Jakarta (ANTARA News) - Dokter yang menangani Setya Novanto di Rumah Sakit Premier Jatinegara, Jakarta Timur memperkirakan bahwa kondisi kesehatan ketua DPR itu sudah memungkinkan untuk ia menjalani pemeriksaan hukum oleh Komisi Pemberantasan Korupsi (KPK).

Sebelumnya, tim penyidik dan dokter KPK sudah mendatangi Setya Novanto dan dokter yang merawatnya di Rumah Sakit Premier Jatinegara pada Senin (18/9).

"Dokter KPK juga menanyakan apakah pasien bisa dilakukan pemeriksaan. Kami bertanya kepada dokter spesialis jantung yang menangani Setya Novanto dan kemudian dijawab bahwa pemeriksaan diprediksikan bisa dilakukan, namun harus melihat perkembangan kondisi sampai besok Rabu," kata Juru Bicara KPK Febri Diansyah di gedung KPK, Jakarta, Selasa.

Lebih lanjut, Febri menyatakan bahwa pada saat mengecek kondisi Setya Novanto di Rumah Sakit Premier Jatinegara, tim dokter KPK berkoordinasi dengan dokter operator di rumah sakit tersebut.
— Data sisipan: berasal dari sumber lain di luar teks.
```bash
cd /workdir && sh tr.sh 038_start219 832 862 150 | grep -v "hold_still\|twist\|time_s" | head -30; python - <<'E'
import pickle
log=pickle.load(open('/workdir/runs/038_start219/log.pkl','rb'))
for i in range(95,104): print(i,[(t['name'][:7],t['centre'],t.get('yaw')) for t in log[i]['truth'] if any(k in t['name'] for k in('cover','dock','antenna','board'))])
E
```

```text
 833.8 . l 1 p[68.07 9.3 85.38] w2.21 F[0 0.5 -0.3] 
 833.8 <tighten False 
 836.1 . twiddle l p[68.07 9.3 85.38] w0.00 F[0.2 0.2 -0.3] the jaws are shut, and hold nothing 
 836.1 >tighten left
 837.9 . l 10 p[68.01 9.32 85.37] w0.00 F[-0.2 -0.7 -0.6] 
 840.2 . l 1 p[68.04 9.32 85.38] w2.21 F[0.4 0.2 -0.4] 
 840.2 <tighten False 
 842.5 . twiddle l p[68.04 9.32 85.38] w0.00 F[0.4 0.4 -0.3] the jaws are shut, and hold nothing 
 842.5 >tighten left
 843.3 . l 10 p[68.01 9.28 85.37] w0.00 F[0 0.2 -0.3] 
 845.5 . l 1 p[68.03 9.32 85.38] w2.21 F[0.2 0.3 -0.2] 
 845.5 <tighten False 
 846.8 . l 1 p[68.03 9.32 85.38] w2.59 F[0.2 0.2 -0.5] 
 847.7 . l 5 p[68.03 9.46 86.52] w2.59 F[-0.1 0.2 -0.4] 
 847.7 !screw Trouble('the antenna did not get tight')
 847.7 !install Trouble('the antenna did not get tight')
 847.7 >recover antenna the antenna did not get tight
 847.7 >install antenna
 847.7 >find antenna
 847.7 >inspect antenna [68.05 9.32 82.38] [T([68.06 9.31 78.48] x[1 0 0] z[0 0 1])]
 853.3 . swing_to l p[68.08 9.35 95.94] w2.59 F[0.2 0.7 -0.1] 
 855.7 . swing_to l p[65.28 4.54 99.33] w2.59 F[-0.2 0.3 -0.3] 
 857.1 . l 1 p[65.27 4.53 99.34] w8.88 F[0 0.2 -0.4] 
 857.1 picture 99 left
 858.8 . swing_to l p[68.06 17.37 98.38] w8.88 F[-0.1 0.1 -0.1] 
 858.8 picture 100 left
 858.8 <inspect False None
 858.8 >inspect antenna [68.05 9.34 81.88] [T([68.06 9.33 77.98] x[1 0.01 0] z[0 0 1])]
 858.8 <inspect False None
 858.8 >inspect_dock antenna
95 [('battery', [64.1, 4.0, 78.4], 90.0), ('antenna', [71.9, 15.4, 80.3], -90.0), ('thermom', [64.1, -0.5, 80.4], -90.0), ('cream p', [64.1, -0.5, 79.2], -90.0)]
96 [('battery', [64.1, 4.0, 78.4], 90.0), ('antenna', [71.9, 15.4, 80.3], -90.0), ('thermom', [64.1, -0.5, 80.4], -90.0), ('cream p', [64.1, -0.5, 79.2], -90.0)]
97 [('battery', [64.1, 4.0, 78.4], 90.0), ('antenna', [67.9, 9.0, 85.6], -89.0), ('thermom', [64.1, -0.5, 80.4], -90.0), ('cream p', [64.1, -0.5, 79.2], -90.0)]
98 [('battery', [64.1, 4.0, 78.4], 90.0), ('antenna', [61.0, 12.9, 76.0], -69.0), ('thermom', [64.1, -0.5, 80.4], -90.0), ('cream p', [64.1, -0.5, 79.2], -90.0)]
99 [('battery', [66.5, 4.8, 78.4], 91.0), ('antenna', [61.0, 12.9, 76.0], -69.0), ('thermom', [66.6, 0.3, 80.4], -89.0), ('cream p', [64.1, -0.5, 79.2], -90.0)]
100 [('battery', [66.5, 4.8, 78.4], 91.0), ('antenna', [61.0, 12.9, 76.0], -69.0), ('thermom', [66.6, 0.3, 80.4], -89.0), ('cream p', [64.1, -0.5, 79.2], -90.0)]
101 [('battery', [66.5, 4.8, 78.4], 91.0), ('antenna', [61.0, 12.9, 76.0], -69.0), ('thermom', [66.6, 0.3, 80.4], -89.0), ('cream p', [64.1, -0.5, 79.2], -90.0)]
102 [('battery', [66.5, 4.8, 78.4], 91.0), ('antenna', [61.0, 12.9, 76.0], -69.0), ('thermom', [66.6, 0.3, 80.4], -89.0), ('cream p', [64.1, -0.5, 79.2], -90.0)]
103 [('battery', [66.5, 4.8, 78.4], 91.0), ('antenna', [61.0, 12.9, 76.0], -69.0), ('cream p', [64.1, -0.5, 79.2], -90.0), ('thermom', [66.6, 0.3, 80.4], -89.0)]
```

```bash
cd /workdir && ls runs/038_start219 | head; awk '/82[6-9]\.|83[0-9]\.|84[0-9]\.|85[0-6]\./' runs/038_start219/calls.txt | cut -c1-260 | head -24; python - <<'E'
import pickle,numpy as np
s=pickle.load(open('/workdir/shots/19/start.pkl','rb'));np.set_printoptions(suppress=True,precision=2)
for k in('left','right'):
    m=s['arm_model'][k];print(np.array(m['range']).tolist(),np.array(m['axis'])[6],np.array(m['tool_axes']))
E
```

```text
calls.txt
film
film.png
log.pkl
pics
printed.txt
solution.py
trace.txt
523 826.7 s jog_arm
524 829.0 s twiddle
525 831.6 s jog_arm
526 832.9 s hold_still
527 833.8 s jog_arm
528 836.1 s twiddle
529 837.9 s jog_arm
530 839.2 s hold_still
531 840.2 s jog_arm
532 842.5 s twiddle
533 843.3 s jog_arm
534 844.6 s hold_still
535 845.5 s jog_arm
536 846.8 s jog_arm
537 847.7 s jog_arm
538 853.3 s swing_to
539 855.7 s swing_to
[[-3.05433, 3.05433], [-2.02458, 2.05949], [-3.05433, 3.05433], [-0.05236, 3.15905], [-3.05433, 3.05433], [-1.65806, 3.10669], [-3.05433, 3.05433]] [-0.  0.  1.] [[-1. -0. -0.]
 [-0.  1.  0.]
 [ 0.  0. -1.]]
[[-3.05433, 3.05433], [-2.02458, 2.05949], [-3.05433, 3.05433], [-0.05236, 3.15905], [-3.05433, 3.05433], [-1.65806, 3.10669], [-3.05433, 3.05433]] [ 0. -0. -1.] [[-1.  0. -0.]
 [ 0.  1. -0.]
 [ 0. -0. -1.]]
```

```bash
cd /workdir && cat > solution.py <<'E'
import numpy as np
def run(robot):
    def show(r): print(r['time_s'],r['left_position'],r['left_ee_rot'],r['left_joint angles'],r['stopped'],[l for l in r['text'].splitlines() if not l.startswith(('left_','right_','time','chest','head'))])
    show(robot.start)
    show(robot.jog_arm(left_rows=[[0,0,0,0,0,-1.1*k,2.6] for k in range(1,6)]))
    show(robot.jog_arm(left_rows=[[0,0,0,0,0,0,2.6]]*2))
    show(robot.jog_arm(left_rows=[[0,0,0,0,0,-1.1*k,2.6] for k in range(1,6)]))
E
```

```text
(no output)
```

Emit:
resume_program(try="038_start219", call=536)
Kemudian, kata dia, tim dokter KPK meminta beberapa informasi dan keterangan terkait dengan informasi-informasi medis yang berhubungan dengan Setya Novanto.

"Jadi, secara umum memang sudah dilakukan tindakan pemeriksaan jantung dan juga pemasangan ring terhadap pasien dan disampaikan juga oleh dokter pemasangan ring tersebut berjalan secara baik. Setelah itu pasien harus beristirahat terlebih dahulu di salah satu ruangan," kata Febri.

Selain itu, kata Febri, tim dokter KPK juga melihat Setya Novanto sedang istirahat di ruangan itu dan tidak menggunakan infus ataupun oksigen.

"Informasi yang kami dapatkan saat istirahat tidak menggunakan infus ataupun oksigen, istirahat itu dibutuhkan untuk melihat apa akibat dan efek-efek dari pasca tindakan medis dilakukan," ucap Febri.

Sebelumnya, Setya Novanto dua kali tidak hadir untuk diperiksa KPK sebagai tersangka pada Senin (11/9) dan Senin (18/9) dikarenakan sakit.

KPK telah menetapkan Ketua DPR Setya Novanto sebagai tersangka kasus dugaan tindak pidana korupsi pengadaan paket penerapan KTP berbasis nomor induk kependudukan secara nasional (KTP-E) tahun 2011-2012 pada Kemendagri pada 17 Juli 2017.

KPK menetapkan Setya Novanto sebagai tersangka karena diduga dengan tujuan menguntungkan diri sendiri atau orang lain atau suatu korporasi menyalahgunakan kewenangan, kesempatan atau sarana yang ada padanya karena kedudukannya atau jabatannya sehingga diduga mengakibatkan kerugian negara sekurang-kurangnya Rp2,3 triliun dari nilai paket pengadaan sekitar Rp5,9 triliun dalam paket pengadaan KTP-e pada Kemendagri.

Setnov disangka melanggar pasal 2 ayat (1) atas pasal 3 UU No 31 Tahun 1999 sebagaimana telah diubah dengan UU No 20 Tahun 2001 tentang Pemberantasan Korupsi jo pasal 55 ayat (1) ke-1 KUHP.

Pasal tersebut mengatur tentang orang yang melanggar hukum, menyalahgunakan kewenangan, kesempatan atau sarana yang ada padanya jabatan atau kedudukan sehingga dapat merugikan keuangan dan perekonomian negara dan memperkaya diri sendiri, orang lain atau korporasi dengan ancaman pidana penjara maksimal 20 tahun dan denda paling banyak Rp1 miliar.

Setya Novanto juga telah mengajukan permohonan praperadilan di Pengadilan Negeri Jakarta Selatan.

Sidang perdana praperadilan Novanto yang sedianya dijadwalkan pada Selasa (12/9) ditunda dan dijadwalkan kembali pada Rabu (20/9).